Risk increases when comparisons rely on outdated data or undefined benchmarks. Market conditions change, competitors evolve, and claims that were once defensible may become inaccurate. Ongoing review is essential for claims that remain in the market over time.
“Comparative claims age quickly,” Roby says. “Substantiation must be revisited as markets shift.”
Influencer and Endorsement Claims
Endorsements introduce a blended risk profile involving claims substantiation in advertising law as well as disclosure compliance. Influencer statements can create express and implied claims attributed to the brand. Companies remain responsible for ensuring that endorsed claims are truthful, substantiated, and properly disclosed.
Training, monitoring, and enforcement mechanisms help manage this risk. Influencers must understand approved messaging boundaries and disclosure obligations. Failure to intervene when violations occur increases liability exposure.
Endorsement compliance programs work best when integrated into broader substantiation review rather than treated as a separate function.
Global Considerations and Jurisdictional Variation
Multinational brands face varying substantiation standards across jurisdictions.

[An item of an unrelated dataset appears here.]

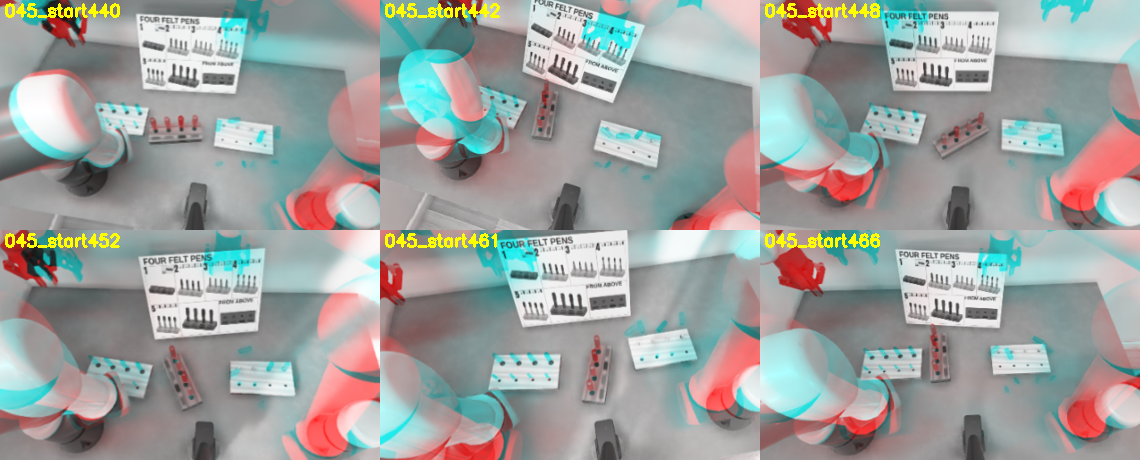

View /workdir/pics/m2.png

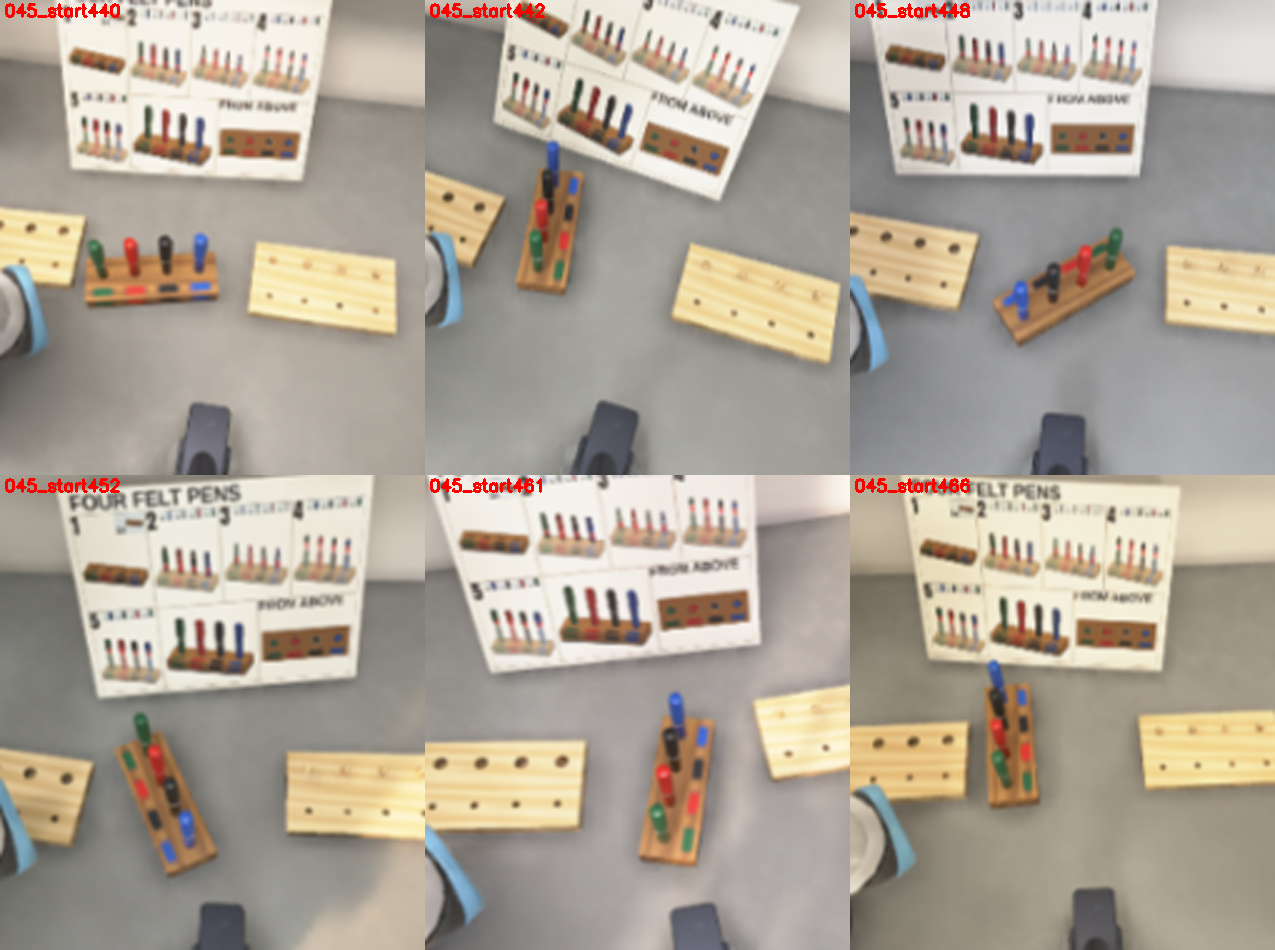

What qualifies as adequate evidence in one market may be insufficient in another. Advertising review processes must therefore account for regional regulatory frameworks and enforcement priorities.
Harmonization strategies can reduce complexity by adopting higher evidentiary standards across markets. While this may limit certain claims, it improves consistency and reduces rework.
Coordination between regional legal teams supports efficient rollout while preserving compliance integrity.
Role of Legal in Marketing Collaboration
Legal teams play a strategic role in claims development when engaged early. Collaboration during ideation allows compliance considerations to inform creative direction rather than restrict it after the fact. This approach reduces revisions, accelerates approvals, and improves campaign resilience.
Clear review protocols help marketing teams understand expectations. When legal guidance is predictable and commercially informed, trust increases and compliance improves.
Claims substantiation succeeds when legal review operates as a business partner rather than an external checkpoint.
Enforcement Trends and Practical Implications
Regulatory enforcement continues to focus on claims that influence purchasing decisions. Digital advertising, environmental claims, and performance representations remain areas of active scrutiny. Competitor challenges also contribute to enforcement activity, particularly in crowded consumer categories.
Preparedness reduces disruption. Brands with strong substantiation practices respond more efficiently to inquiries and challenges, often resolving matters without escalation.
Proactive compliance protects not only legal position but also brand credibility in the marketplace.
Protecting Credibility in a Claims-Driven Marketplace
Claims substantiation will continue to define how consumer brands earn trust in an environment shaped by scrutiny, speed, and accountability. As regulators, competitors, and consumers gain greater visibility into marketing practices, the margin for unsupported claims narrows. Brands that invest early in rigorous substantiation frameworks position themselves to adapt as standards evolve rather than react under pressure.
Looking ahead, the strongest organizations will treat substantiation as an operating discipline embedded across marketing, legal, and product teams. Evidence-backed claims allow companies to move faster with confidence, expand into new channels responsibly, and withstand challenges without disruption. This approach transforms compliance from a risk-control function into a strategic advantage.
In a marketplace where credibility is increasingly fragile, verified claims serve as a signal of discipline, transparency, and maturity. Brands that protect what they promise protect their future. Those commitments, consistently supported and responsibly communicated, become the foundation for durable growth and lasting competitive strength.